CENSUS WORKER FOUND HANGED IN KENTUCKY…. It’s a deeply disturbing story no matter what the circumstances were, but let’s hope it’s not an example of anti-government violence.
A part-time Census Bureau field worker was found hanged in Kentucky Sept. 12 with the word “fed” scrawled across his chest, according to a law enforcement source. Bill Sparkman, 51 was found in a remote patch of the Daniel Boone National Forest in rural southeast Kentucky, the Associated Press first reported Wednesday night.
The FBI is assisting state and local police with their investigation, the law enforcement source told The Post’s Spencer S. Hsu. The law enforcement source was unsure of the cause of death.
It is a federal crime to attack a federal worker during or because of his federal job. Sparkman was an Eagle scout who moved to southeast Kentucky to be a local director for the Boy Scouts of America, his mother told the AP. He later became a substitute teacher in Laurel County and earned extra money as a Census field worker.
Commerce Department officials have extended their condolences to the Sparkman family, but have not commented on the still unknown motivations behind the hanging.
There are, obviously, far more questions than answers, and it’s best not to jump to any conclusions. The reporting, thus far, is based on unnamed law enforcement source, and some of what we’ve learned may be incorrect.

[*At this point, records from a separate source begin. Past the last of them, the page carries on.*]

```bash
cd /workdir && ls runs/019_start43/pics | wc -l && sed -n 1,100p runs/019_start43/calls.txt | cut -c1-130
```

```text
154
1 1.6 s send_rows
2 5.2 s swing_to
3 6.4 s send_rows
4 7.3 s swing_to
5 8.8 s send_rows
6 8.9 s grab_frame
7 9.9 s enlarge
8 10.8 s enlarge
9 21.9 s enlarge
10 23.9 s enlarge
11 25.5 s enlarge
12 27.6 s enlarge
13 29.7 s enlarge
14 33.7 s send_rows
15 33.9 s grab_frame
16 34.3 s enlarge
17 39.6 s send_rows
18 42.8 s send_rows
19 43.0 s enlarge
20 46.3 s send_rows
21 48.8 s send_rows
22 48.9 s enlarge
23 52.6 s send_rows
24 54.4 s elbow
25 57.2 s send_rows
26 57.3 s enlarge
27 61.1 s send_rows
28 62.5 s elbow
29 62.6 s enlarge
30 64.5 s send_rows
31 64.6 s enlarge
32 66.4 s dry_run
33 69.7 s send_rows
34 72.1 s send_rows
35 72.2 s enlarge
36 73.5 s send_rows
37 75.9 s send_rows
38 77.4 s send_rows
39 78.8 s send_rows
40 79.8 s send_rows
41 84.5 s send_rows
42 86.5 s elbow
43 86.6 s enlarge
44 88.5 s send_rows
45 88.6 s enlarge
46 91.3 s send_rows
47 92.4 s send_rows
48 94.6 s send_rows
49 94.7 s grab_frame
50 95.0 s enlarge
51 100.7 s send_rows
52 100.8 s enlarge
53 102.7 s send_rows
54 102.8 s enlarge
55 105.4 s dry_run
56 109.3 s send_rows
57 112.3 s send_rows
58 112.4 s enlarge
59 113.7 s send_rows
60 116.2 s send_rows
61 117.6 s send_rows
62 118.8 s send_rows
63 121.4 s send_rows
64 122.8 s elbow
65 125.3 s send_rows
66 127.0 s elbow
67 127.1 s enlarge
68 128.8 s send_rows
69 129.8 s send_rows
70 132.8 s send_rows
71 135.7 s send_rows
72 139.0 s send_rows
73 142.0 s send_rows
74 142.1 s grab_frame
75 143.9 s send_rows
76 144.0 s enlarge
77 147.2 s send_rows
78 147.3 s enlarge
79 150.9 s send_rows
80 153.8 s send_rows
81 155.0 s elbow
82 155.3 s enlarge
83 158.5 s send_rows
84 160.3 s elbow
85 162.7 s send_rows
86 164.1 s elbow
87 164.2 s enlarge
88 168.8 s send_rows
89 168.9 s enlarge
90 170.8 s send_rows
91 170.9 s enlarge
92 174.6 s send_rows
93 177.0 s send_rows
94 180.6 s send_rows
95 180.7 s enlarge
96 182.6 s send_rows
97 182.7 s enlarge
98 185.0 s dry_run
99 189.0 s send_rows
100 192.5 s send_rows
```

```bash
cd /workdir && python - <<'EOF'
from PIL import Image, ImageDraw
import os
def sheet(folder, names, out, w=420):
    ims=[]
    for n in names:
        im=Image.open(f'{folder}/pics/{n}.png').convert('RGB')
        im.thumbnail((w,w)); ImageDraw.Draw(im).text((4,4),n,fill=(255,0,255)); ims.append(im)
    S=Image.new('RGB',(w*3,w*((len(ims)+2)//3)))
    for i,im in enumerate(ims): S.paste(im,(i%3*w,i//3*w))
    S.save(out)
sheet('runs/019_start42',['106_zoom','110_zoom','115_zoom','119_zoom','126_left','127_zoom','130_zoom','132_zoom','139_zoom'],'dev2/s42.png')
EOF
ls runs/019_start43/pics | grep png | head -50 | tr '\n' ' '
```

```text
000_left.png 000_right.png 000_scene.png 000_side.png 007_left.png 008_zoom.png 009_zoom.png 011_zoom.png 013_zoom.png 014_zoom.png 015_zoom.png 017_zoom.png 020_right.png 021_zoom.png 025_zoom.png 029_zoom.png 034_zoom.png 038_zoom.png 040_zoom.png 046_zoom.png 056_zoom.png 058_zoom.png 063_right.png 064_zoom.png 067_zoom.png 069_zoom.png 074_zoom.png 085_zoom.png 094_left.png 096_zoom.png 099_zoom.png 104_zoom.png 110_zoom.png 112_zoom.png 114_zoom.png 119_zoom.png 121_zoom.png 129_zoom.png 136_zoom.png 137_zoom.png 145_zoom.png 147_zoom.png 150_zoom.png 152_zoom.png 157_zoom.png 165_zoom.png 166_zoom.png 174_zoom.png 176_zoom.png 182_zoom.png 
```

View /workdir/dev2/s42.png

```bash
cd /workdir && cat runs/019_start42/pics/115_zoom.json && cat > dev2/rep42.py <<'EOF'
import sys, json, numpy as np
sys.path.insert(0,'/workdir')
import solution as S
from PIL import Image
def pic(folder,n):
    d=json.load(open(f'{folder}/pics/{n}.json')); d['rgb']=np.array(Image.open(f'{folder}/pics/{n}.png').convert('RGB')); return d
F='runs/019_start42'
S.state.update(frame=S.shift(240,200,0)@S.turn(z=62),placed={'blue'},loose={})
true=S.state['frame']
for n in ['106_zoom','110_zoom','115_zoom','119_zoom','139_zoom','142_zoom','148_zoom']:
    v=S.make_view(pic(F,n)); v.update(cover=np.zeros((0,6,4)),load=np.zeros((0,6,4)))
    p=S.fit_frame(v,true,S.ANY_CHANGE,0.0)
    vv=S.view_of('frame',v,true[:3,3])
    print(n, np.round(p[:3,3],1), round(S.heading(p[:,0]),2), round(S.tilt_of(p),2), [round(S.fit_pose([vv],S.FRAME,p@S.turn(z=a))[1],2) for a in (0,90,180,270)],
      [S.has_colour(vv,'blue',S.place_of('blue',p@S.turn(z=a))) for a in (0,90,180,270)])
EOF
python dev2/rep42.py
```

But as Alex Koppelman noted, if these early reports are accurate, they raise the prospect of what may have been a politically-motivated slaying: “There are always people who have some sort of paranoia about the federal government and the census, but things might be worse this time around. There’s been a lot of talk on the right about the connection (always very tenuous, and now severed) between the census and ACORN, a group that’s been conservatives’ favorite bogeyman of late. And Rep. Michele Bachmann, R-Minn., has been spreading her own fears about the census, at one point even suggesting a link between the census and Japanese internment during World War II — a frightening parallel for modern conspiracy theorists who fear that the government is setting up similar camps for them now.”